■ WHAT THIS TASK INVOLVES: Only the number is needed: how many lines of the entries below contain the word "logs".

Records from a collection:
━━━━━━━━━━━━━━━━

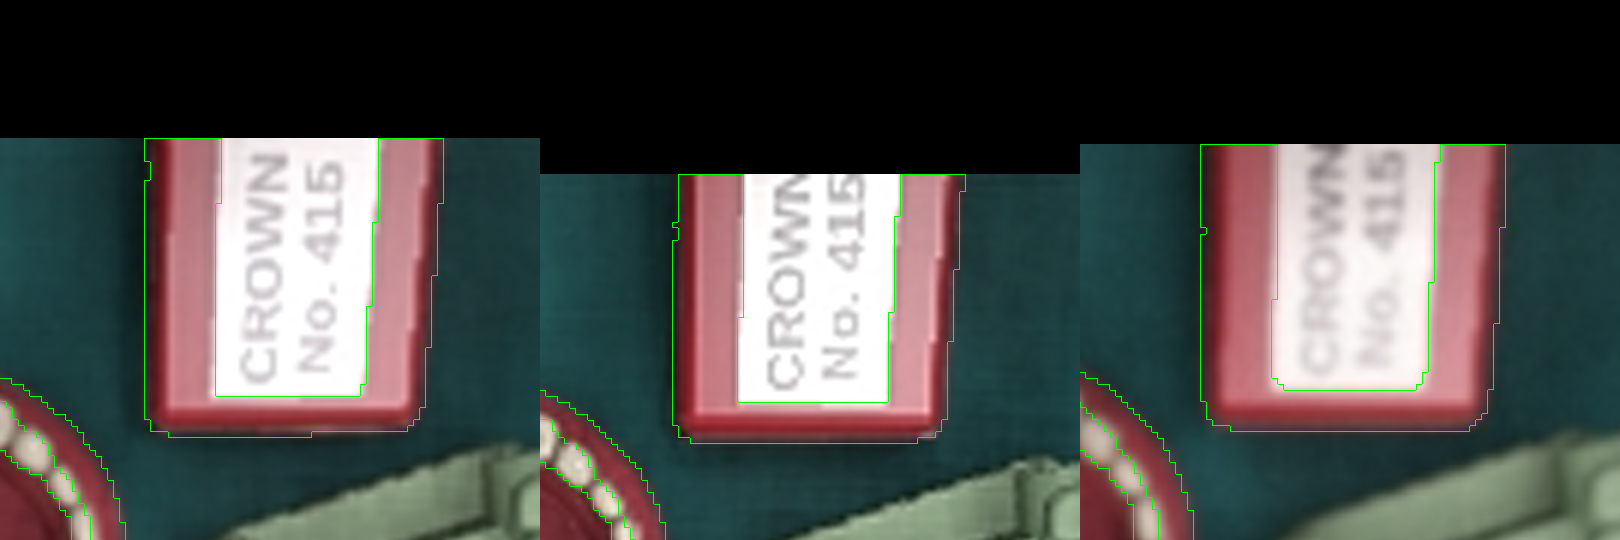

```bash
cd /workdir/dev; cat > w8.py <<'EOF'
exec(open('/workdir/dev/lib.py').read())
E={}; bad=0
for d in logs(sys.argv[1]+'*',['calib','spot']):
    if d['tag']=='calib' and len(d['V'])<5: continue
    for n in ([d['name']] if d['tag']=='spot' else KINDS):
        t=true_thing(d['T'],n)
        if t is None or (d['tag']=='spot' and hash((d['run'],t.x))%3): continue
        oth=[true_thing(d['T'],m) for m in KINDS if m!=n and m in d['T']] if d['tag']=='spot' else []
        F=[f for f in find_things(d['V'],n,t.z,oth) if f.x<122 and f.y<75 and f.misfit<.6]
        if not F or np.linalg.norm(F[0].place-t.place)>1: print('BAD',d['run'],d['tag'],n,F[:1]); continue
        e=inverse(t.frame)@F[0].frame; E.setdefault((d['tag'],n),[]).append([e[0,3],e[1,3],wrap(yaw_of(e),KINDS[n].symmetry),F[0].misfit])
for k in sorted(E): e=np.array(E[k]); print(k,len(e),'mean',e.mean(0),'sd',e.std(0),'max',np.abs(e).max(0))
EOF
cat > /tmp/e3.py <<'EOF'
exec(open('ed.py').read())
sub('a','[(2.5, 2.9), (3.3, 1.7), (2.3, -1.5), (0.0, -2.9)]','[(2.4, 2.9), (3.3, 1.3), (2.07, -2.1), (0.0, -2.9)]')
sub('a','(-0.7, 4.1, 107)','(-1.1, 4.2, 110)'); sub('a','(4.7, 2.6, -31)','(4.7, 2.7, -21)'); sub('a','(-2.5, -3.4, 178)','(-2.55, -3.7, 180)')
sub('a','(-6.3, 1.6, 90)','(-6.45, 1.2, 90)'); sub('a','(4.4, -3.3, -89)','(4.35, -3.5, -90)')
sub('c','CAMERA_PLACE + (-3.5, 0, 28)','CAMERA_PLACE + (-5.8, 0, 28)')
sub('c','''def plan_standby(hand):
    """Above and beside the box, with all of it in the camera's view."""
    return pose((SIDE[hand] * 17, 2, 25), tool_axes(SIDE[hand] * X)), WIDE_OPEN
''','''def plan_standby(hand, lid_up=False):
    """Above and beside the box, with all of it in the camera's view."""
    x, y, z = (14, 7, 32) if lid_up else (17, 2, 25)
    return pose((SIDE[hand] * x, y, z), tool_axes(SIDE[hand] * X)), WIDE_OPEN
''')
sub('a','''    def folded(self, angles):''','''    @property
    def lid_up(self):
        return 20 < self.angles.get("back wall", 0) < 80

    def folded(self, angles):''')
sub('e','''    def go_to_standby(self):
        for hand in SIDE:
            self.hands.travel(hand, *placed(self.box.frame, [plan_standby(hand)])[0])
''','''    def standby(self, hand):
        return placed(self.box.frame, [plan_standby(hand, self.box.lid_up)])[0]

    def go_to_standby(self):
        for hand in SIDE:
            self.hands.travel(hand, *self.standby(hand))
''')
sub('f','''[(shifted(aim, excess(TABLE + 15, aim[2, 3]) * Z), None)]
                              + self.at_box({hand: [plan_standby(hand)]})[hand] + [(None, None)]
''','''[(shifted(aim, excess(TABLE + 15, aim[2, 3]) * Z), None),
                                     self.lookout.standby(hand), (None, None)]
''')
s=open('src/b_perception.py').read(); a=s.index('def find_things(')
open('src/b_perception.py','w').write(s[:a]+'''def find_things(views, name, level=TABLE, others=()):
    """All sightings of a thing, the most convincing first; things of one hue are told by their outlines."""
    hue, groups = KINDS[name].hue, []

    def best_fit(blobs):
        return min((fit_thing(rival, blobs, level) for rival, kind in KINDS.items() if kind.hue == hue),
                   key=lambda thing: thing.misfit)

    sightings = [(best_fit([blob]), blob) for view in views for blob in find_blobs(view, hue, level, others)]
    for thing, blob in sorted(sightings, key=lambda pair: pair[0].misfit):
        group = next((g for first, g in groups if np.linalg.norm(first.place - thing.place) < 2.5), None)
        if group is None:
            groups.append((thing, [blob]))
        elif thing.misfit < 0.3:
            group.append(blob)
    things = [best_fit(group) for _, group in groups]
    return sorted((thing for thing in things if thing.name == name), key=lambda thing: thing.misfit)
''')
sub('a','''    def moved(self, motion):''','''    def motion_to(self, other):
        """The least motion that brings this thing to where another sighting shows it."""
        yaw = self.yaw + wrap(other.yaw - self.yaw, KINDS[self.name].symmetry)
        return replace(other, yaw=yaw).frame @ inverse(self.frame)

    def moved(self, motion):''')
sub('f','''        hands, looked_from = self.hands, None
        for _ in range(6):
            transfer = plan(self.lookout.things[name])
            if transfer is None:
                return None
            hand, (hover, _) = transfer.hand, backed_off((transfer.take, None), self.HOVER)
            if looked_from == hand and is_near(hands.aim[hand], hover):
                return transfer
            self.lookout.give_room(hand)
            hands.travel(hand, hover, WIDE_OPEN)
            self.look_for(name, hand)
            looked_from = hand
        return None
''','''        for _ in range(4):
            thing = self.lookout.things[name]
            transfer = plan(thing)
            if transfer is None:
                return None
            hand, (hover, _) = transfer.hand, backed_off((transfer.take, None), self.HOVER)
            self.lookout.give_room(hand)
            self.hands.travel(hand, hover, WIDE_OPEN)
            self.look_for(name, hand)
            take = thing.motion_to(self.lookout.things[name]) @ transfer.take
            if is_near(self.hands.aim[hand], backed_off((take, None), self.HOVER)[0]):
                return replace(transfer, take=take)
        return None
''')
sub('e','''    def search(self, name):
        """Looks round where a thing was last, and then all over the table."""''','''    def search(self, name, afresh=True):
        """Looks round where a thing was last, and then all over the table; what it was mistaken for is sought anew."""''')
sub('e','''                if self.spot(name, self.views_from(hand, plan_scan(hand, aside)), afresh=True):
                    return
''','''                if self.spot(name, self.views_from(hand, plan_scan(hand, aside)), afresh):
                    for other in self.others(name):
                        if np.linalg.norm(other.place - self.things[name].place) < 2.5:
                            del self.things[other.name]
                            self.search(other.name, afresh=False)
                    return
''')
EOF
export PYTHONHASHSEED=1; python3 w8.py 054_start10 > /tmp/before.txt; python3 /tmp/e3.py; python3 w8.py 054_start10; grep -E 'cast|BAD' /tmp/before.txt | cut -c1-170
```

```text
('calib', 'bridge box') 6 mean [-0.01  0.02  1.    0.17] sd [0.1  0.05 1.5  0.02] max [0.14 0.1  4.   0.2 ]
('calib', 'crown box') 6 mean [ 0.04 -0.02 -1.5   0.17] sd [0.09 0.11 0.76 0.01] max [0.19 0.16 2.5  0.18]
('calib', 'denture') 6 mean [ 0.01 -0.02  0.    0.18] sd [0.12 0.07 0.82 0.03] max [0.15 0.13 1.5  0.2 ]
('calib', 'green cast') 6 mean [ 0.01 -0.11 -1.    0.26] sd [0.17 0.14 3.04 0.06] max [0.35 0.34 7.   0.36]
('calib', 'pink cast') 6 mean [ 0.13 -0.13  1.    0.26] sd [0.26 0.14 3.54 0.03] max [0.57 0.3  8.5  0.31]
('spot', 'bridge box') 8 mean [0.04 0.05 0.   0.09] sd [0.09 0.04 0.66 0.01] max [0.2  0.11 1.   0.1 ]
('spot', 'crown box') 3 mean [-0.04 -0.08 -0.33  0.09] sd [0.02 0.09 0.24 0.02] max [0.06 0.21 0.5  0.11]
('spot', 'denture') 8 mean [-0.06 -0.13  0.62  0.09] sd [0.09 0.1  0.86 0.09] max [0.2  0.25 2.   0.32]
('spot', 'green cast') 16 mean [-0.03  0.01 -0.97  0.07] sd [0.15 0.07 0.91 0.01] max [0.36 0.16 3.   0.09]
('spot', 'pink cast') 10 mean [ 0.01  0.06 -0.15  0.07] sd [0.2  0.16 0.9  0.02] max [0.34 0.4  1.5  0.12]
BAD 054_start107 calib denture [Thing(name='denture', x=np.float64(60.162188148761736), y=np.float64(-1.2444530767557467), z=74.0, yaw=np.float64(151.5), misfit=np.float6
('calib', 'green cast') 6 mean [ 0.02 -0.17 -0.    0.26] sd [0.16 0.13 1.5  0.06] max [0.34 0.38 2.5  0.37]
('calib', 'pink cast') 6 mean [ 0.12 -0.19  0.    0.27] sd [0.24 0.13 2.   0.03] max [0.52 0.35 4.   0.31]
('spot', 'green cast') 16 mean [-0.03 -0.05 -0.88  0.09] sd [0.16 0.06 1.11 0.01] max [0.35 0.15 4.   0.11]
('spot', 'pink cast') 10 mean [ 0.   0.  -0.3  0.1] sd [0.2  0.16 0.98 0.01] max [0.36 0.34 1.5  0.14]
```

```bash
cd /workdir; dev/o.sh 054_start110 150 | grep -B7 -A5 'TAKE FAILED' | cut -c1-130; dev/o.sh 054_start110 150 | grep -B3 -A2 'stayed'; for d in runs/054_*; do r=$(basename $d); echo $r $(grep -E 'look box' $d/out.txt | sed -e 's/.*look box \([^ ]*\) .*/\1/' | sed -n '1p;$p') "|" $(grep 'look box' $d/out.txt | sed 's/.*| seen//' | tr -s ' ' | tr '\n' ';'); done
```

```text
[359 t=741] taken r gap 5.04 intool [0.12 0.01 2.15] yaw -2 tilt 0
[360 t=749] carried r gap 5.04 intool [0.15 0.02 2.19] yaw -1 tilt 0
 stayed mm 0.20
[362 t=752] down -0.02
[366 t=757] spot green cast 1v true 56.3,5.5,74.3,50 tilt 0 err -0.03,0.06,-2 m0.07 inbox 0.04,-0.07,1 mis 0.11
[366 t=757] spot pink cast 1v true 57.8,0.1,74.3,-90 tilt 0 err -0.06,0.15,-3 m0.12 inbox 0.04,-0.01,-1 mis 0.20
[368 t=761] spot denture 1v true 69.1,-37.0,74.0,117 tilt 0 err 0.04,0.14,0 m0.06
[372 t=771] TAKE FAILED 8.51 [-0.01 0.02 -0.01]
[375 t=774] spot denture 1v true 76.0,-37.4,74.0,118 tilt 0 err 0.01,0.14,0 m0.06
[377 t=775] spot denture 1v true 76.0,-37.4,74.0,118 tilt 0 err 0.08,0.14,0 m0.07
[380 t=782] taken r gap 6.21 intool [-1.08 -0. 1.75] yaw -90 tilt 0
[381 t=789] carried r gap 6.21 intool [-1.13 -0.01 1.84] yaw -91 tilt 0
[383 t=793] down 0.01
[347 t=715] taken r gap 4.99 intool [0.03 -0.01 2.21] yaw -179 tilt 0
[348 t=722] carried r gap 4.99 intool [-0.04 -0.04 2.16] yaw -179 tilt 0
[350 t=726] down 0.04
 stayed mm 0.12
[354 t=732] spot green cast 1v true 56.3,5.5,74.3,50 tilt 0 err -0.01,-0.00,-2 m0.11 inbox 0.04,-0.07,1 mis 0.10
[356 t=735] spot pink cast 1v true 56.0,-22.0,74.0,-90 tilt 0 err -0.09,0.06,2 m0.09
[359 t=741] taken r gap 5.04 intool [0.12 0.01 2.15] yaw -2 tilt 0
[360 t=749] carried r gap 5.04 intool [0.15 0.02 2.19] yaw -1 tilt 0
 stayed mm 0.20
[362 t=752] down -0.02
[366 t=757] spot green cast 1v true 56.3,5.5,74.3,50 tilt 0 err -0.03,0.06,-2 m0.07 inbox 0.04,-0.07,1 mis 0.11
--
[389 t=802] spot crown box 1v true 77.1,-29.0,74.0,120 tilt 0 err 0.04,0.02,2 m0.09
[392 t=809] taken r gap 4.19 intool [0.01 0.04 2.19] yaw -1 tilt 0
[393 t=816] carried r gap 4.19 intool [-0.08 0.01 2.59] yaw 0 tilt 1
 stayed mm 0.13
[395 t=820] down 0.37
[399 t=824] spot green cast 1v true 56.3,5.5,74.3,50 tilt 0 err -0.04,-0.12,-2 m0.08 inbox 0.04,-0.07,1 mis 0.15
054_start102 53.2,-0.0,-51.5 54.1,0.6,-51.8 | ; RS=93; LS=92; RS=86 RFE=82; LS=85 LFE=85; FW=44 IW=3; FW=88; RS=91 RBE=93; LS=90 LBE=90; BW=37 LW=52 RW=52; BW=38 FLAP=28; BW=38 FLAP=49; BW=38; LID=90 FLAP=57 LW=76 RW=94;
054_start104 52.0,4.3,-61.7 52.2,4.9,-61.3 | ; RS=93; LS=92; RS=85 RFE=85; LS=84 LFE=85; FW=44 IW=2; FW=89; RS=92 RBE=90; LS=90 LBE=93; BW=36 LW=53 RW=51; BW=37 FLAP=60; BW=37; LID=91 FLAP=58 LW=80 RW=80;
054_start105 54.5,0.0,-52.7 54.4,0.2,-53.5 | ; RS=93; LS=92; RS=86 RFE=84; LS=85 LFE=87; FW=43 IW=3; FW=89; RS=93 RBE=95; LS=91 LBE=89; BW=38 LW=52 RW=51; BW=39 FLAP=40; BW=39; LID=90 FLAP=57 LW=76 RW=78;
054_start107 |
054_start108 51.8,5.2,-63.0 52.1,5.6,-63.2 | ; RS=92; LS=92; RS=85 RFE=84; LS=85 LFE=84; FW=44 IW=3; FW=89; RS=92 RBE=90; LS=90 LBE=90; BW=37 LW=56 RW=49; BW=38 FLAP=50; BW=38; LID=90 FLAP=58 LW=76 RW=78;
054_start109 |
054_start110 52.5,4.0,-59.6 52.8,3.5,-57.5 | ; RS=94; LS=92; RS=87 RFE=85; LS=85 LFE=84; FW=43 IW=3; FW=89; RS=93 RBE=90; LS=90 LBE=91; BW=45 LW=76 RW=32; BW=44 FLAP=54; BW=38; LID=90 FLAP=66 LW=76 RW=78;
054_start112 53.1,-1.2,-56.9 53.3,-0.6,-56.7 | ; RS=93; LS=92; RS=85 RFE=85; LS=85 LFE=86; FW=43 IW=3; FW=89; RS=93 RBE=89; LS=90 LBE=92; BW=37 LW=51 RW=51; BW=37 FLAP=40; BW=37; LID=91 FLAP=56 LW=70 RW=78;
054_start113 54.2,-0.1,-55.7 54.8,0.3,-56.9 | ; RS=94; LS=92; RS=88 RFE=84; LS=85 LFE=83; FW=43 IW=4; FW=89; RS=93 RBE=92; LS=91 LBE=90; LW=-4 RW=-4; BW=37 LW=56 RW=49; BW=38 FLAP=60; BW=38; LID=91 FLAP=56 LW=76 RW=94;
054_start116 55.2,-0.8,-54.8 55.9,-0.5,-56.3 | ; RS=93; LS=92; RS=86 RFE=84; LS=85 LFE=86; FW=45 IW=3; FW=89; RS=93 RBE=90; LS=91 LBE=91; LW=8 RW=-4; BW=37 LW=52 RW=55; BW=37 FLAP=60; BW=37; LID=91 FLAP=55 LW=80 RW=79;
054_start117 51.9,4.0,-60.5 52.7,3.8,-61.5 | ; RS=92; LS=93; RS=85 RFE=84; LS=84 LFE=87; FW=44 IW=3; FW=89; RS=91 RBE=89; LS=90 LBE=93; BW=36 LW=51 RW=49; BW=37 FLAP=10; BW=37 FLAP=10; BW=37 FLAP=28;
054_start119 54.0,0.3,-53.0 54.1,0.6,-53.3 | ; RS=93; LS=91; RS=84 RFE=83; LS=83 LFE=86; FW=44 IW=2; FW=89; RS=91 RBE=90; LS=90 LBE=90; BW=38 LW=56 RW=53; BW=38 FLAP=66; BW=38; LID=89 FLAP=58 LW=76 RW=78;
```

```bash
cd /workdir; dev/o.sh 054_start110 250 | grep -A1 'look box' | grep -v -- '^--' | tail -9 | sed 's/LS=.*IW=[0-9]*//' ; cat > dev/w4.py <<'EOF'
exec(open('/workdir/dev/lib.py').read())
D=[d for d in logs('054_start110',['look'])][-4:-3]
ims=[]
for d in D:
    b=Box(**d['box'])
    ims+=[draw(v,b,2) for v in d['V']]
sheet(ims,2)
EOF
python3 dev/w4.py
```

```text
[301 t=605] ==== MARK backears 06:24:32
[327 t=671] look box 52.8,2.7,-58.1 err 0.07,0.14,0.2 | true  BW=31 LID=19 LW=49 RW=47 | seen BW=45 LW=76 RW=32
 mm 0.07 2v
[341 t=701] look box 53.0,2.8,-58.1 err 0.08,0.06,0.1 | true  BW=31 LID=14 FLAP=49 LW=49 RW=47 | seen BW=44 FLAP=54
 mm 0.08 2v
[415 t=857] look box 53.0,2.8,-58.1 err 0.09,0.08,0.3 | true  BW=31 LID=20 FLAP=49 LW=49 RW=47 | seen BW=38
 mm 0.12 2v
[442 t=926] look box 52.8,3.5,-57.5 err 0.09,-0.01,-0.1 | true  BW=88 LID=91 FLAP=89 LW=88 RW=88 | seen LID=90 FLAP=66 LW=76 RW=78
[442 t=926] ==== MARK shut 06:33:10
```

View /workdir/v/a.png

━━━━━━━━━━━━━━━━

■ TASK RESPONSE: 2